Viewed from space, it is rather obvious that a hurricane is a rotational system following the right hand rule. A counterclockwise base rotation creates an upward column that is accelerated away from the Earth. This is very difficult to understand if one is using only ground level observations, although the viewpoint provided by an airplane can give one a better perspective. The heat transfer necessary to maintain this thermal flow system driven by the rising, warm, moist air is possible because the ocean is an ideal thermal storage medium. Being a liquid, it can continuously replenish the heat energy on its surface from the warm sea water below. At the root of this drive is gravity, whose presence is what causes the warm air to rise.

However, the gravity and Earth rotation driven coriolis, although sufficient to start the system rotating and create the basic form, does not create a sufficient amount of force or control to engender this hurricane system that exhibits such a tightly bound, energetic Eyewall. Some other system dynamic must be controlling this feature. It is these other forces that can create the acceleration necessary to accomplish the generation of the thrust for this space drive, and the equations presented in the next section will illustrate how they can accomplish that goal.

3.0 The Physics of Vortexes

There are four basic accelerations present in any non-rigid rotating system. They are: Centrifugal, Centripetal, Coriolis and the Euler accelerations. Each will be briefly defined below.

Centrifugal: This is the acceleration created by a rotating system in a direction outward from the axis of rotation. In a bound system it is seen as a force pushing on the inside boundary of the outside wall. For systems under constant rotation, the direction of this acceleration is coincident with the radius of the rotation and therefore perpendicular to the tangent of the arc of rotation at that point. Its magnitude is proportional to the mass times the radius and the rate of the rotation, squared (A Centrifugal = mrW2)

Centripetal: The acceleration required to counteract the centrifugal force, and maintain the boundary of the system.

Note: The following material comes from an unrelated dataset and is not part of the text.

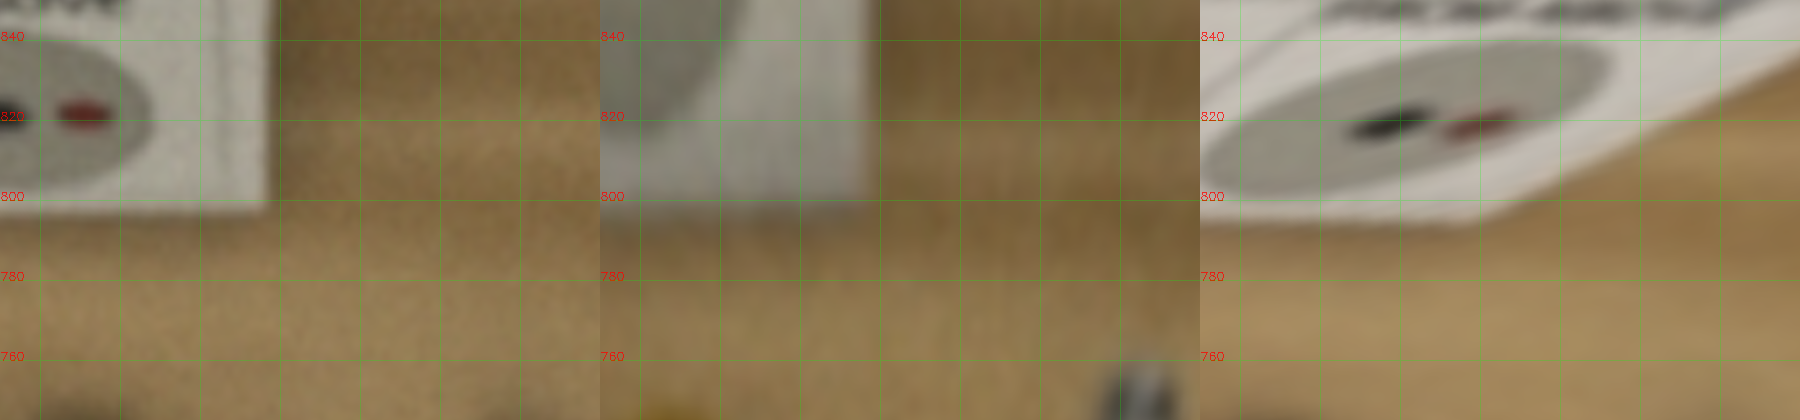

Coriolis: Coriolis acceleration is created when a particle within a rotating system changes its radius with respect to that system, that is, it acquires a velocity with respect to the system radius that changes over time (dr/dt). In a hurricane, when the moving air tries to rush into the low pressure left by the rising hot air, its velocity with respect to the rotating Earth changes, causing it to veer counterclockwise in the Northern hemisphere. The defining equation for this acceleration is, however, a vector cross product:

Wsystem X dr/dt = A Coriolis

This will be very important.

Euler: The Euler acceleration is, in respects similar to Coriolis, except that it is due to a change in rotational frequency within the rotating system. It also is defined by a vector cross product, this time:

r X dw/dt = A Euler

These are all considered by conventional standards to be fictitious forces because they are only present in and generated by rotating systems, and their strongest influence is within them. However, if properly applied, the forces that they create can impact non-rotating systems.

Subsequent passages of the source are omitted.